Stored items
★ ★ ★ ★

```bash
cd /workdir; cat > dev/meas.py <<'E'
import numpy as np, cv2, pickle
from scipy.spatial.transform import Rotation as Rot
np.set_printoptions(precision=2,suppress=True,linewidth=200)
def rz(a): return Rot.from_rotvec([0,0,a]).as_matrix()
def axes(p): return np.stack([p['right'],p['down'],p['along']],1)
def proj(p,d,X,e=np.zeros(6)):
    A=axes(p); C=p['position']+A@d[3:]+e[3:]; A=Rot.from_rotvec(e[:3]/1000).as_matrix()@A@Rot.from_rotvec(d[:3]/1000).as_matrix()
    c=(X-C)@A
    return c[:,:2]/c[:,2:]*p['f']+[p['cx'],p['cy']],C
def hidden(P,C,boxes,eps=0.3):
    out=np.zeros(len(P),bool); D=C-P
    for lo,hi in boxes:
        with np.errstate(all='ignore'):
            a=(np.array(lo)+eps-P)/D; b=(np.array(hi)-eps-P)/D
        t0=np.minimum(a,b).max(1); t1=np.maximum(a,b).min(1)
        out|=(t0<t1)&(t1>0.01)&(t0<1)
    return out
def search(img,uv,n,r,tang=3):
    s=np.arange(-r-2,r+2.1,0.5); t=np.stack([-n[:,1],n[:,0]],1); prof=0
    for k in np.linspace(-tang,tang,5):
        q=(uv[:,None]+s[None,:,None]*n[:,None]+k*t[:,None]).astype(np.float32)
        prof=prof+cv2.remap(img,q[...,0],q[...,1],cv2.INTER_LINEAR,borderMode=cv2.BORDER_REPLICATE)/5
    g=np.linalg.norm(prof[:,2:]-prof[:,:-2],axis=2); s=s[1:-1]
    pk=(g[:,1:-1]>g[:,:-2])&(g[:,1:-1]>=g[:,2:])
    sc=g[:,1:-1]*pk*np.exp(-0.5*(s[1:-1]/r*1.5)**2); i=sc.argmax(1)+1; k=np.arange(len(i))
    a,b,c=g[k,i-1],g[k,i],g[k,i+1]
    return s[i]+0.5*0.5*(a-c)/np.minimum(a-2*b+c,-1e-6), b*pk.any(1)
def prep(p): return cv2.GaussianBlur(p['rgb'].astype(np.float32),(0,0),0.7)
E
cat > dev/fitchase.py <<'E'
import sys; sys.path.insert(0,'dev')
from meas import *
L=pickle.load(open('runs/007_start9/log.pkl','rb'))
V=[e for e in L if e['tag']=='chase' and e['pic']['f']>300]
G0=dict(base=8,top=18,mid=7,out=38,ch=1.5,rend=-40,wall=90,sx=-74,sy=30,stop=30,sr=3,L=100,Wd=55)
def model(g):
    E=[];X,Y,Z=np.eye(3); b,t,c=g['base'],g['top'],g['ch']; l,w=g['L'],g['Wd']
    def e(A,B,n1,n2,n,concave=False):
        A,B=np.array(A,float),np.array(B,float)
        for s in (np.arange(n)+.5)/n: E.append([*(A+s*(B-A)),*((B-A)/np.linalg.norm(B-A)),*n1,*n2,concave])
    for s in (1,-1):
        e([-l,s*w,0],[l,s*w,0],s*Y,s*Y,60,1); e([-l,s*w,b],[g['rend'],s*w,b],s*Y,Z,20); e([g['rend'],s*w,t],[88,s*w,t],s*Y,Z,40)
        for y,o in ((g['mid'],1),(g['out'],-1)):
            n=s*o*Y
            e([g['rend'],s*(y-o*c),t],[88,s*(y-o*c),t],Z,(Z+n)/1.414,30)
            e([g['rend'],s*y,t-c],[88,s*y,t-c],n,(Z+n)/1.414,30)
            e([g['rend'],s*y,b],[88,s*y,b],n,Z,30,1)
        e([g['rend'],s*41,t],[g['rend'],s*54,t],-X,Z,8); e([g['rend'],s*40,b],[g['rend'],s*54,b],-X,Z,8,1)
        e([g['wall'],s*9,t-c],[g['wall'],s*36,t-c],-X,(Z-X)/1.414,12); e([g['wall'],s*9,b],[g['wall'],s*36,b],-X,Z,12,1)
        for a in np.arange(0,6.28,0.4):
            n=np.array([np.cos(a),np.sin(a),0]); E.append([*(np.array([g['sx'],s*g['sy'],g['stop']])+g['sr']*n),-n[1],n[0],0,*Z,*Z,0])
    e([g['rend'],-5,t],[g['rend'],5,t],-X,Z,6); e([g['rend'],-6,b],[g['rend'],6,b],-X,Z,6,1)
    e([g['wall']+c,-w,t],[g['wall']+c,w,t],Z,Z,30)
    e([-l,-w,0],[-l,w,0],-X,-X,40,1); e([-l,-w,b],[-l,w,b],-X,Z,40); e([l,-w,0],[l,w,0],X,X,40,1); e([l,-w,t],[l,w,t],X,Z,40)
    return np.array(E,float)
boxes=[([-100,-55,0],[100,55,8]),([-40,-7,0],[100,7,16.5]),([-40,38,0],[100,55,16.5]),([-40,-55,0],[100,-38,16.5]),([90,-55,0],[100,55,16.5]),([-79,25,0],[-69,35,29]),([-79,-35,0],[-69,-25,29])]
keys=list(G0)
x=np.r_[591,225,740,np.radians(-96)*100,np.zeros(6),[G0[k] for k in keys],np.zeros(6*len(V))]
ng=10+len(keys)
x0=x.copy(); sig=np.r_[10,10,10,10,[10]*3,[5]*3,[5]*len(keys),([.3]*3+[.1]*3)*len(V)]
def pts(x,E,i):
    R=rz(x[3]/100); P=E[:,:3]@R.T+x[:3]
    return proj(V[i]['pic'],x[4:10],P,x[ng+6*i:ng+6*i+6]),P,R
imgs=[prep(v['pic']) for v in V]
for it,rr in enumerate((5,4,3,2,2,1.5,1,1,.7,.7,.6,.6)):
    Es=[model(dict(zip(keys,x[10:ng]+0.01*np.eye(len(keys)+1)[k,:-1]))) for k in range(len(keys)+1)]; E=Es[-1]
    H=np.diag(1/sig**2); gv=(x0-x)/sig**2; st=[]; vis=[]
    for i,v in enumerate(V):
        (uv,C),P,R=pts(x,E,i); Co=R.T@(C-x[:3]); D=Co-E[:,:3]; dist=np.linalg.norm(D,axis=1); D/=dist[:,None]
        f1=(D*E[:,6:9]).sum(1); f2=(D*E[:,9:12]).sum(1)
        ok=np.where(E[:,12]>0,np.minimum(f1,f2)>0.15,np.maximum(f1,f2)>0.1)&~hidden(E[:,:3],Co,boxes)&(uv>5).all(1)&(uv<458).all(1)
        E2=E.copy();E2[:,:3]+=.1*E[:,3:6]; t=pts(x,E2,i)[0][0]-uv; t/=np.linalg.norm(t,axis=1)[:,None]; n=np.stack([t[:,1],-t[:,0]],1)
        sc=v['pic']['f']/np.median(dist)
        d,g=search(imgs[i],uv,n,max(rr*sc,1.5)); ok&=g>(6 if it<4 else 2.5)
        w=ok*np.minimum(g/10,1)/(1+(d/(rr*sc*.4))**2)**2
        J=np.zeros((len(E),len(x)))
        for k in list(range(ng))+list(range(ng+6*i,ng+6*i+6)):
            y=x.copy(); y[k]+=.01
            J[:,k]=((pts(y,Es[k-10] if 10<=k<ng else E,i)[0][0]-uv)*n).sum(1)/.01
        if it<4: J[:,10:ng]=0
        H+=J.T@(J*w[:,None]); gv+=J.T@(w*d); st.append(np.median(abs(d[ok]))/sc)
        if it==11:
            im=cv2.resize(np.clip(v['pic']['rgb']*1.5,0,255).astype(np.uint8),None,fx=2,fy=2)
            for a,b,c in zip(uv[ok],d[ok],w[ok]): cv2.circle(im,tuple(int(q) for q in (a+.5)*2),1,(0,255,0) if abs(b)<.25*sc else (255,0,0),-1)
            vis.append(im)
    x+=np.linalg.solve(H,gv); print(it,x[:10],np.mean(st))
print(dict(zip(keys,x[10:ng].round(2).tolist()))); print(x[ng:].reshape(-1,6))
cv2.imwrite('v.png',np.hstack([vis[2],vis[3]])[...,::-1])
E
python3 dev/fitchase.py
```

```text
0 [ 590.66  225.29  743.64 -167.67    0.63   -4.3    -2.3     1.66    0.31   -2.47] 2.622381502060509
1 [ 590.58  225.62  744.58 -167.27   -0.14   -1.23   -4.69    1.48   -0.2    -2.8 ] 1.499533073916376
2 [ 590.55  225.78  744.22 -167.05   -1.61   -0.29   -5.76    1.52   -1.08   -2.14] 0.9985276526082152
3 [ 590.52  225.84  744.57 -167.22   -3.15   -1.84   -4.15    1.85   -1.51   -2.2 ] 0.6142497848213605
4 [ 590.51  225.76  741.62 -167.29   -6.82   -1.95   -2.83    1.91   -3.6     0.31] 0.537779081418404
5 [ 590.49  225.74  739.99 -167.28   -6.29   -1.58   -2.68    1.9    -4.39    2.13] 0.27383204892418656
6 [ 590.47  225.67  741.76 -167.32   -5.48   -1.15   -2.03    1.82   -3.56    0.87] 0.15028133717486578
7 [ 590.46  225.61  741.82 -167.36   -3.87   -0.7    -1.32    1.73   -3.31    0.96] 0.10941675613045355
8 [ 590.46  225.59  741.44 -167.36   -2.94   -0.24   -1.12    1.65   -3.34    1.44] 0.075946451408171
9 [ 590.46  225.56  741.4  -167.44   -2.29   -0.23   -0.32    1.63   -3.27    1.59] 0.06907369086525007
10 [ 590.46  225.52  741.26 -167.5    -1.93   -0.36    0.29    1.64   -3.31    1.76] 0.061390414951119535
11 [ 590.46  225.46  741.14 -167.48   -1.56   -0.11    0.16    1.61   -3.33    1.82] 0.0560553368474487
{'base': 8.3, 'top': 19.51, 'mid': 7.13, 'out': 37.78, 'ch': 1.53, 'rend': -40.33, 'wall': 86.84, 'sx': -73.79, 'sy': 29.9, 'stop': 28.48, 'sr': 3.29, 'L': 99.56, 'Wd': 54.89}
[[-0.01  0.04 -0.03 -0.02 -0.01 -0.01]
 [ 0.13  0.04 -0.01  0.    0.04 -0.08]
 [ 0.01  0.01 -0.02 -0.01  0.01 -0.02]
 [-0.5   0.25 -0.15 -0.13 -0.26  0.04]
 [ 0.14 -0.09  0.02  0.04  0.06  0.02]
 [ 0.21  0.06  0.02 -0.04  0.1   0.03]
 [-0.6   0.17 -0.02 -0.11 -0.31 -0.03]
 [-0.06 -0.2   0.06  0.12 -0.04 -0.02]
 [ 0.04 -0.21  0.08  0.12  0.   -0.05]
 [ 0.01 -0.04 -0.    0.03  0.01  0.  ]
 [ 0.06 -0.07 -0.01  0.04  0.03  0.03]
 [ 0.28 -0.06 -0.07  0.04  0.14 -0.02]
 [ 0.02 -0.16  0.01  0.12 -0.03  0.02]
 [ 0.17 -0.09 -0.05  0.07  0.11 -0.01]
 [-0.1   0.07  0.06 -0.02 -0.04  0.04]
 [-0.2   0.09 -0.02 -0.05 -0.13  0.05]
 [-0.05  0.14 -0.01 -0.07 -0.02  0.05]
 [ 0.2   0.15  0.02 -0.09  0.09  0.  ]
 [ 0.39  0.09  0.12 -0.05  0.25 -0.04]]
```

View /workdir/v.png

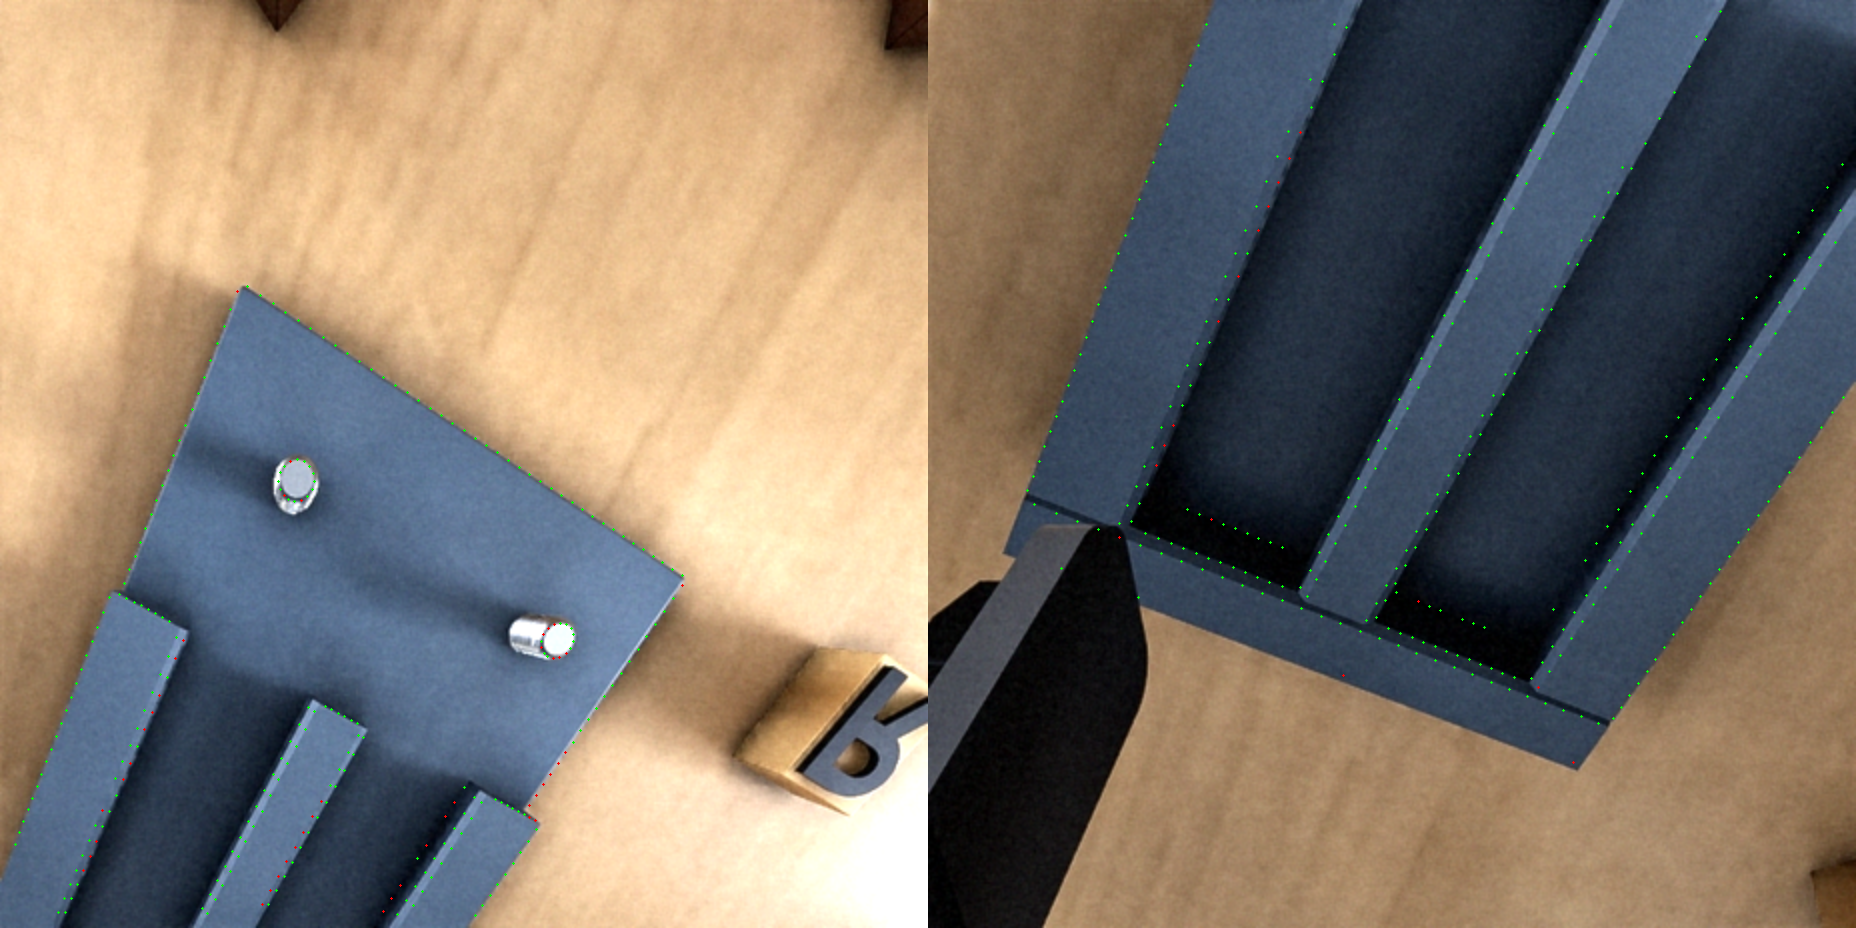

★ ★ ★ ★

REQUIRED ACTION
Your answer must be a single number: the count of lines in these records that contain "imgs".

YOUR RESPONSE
2